本作の場合は『ガチンコ』や『学校へ行こう』を手掛けたTBS社員が監督してますが、
他の5作品のだいたいそんな感じみたいです。
そんな映画扱いするのも憚られそうな作品が、面白いわけがないと思ってしまうんですが、
ライバルであるテレビ局同士を競わせる形で公開したのがよかったのか、
各社とも威信をかけて独自色の強い興味深い作品を制作したようです。

さて本作は、監督が出演者のひとり千原ジュニアに、
今回の映画の企画説明をするシーンから始まります。
監督曰く「リアルSFファンタジー」という斬新なジャンルの映画ですが、
その企画を聞いた千原ジュニア曰く「ドッキリ」。
千原ジュニアが仕掛け人となり、
ニセ番組のロケでターゲットの野生爆弾ロッシーを呼び出し、
彼にドッキリを仕掛けようという企画です。

映画でドッキリをするというえば、最近では『シロメ』なんてのがありましたが、
あれはあくまでフェイク・ドキュメンタリーの体裁を取っていたため、
本作のように端からドッキリを明言している作品は珍しいです。
フェイク・ドキュメンタリーとドッキリは実は紙一重で、
欺こうという対象(ターゲット)が出演者なのか観客なのかだけの違いです。
本作も監督と千原ジュニアが企画会議するシーンがなければ、
列記としたフェイク・ドキュメンタリーです。
(『ガチンコ』のヤラセだってフェイク・ドキュメンタリーみたいなもんですよね。
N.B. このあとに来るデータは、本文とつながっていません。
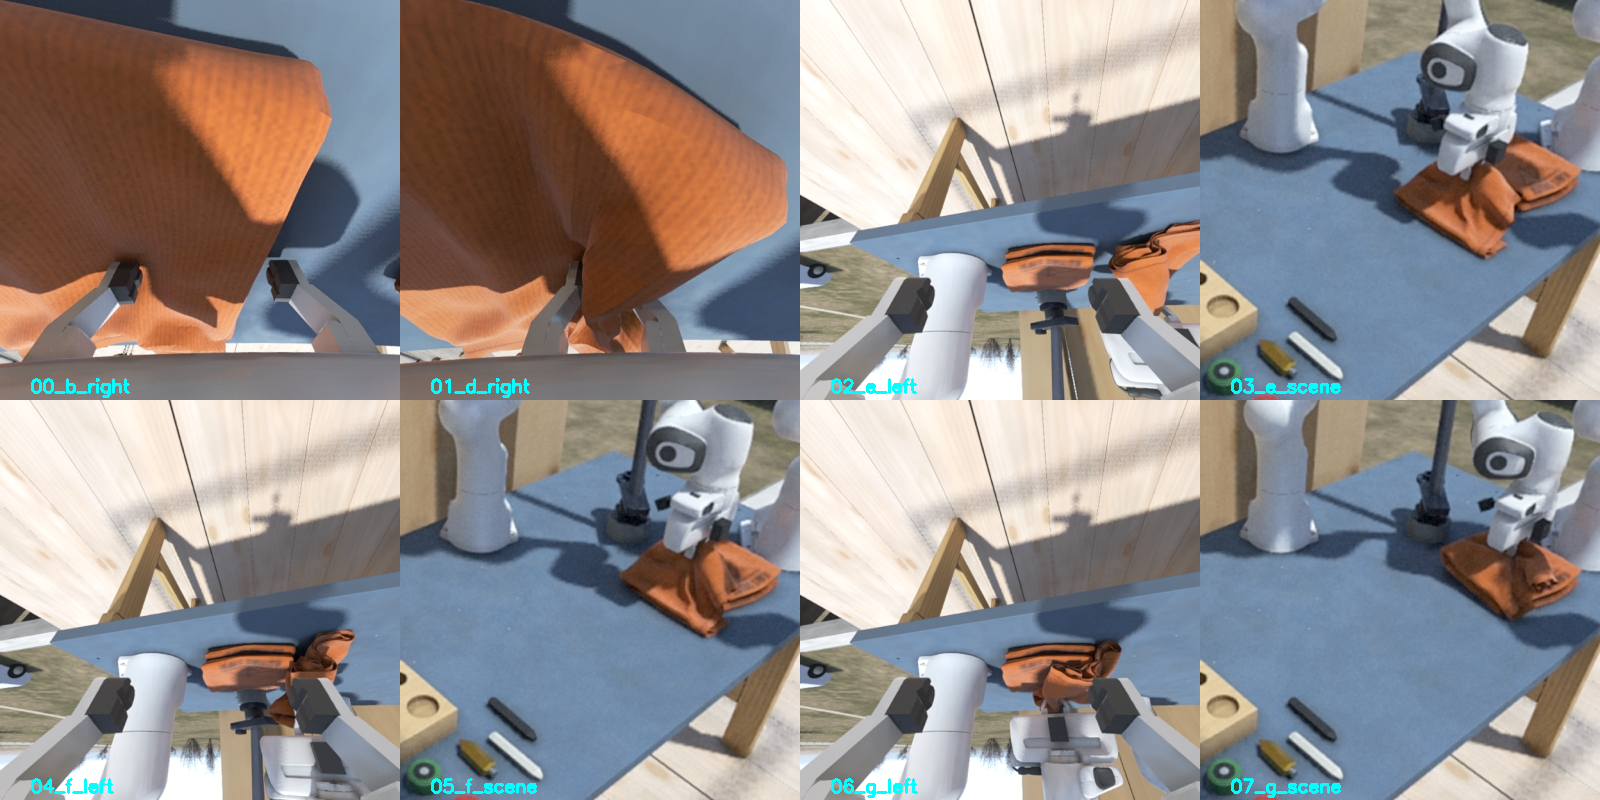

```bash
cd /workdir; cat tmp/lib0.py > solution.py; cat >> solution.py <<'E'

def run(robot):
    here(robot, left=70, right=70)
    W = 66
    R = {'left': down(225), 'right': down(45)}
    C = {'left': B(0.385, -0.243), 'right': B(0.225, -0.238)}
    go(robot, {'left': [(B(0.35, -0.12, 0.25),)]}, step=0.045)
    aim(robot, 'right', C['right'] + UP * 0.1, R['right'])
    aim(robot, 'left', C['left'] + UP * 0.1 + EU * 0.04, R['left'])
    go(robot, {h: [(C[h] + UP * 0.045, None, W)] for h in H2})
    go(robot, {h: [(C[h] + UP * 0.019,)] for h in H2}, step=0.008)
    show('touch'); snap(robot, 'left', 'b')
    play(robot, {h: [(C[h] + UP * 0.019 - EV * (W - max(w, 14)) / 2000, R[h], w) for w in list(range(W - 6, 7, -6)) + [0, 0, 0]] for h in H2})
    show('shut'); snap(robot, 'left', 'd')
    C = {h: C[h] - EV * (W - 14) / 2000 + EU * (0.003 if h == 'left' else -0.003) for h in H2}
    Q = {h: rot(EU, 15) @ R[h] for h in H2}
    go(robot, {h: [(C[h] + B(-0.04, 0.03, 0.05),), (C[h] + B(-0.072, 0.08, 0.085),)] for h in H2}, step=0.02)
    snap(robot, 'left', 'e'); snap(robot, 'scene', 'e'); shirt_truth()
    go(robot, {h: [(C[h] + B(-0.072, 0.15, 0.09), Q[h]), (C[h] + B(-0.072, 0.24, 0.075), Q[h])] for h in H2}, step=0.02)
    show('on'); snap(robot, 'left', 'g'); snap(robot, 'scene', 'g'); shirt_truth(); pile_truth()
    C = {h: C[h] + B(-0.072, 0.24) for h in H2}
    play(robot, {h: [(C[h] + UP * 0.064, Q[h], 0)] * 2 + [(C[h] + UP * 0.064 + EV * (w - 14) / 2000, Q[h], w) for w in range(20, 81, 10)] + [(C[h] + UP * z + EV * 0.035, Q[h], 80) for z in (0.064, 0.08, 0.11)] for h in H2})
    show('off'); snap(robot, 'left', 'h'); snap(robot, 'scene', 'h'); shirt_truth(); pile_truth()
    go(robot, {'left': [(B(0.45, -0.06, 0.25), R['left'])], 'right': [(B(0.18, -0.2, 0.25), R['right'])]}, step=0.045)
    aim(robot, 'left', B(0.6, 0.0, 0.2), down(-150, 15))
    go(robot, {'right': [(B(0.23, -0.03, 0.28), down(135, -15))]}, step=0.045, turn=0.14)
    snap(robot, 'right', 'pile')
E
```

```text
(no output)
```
)
本作は、UFOやら宇宙人やらが絡んでくるドッキリで、
ありえないドッキリにひっかかるロッシーを見てみんな笑っていますが、
もしかするとありえないと感じるのはドッキリだとわかっているからで、
これが『放送禁止』形式で普通にロケ番組の体裁で放映されたとしたら、
ロッシー同様、最後まで真実だと思ってしまう人もいるかもしれません。
『パラノーマル・アクティビティ』を実録だと思ってしまう人もいますからね。

「そんな奴いないだろう」と思っている人も多いと思いますが、
本作を観て、素直に「ドッキリだ」と認識してしまっている人は騙されやすい人です。
本作だって、ロッシーが騙された演技をしているだけの、
フェイク・ドキュメンタリーかもしれませんよ。
まぁロッシーに台本が渡されていたとは思いたくはないですが、
彼が番組を成立させるために騙されたフリを続けていた可能性は大いにあります。
芸人はたとえ途中でドッキリだと気付いても、企画がポシャらないように、
ドッキリを成立させるように振る舞うのが普通です。
でも大概はそこに演技臭さが出るもんなんだけど、
ロッシーはただでさえ感情の読みにくい不思議ちゃんで、演技ぽさは感じさせないし、
公私ともにドッキリにかけられ慣れしている、いわばドッキリにひっかかるプロです。
騙されるフリなんて、彼にしてみればお手の物かもしれません。
本作を観てホントにロッシーが最後まで騙されていると思った人は、
ロッシー以上にピュアハートの持ち主ですよ。
フェイク・ドキュメンタリー作品のいいお客さんになれます。

映画という形式の中では珍しいジャンルの作品なので一見の価値はあるんじゃないかな?
でもDVD化されてしまえば、他のバラエティ番組のDVDとやってることは一緒で、
劇場で観ないのであればどうということはない作品です。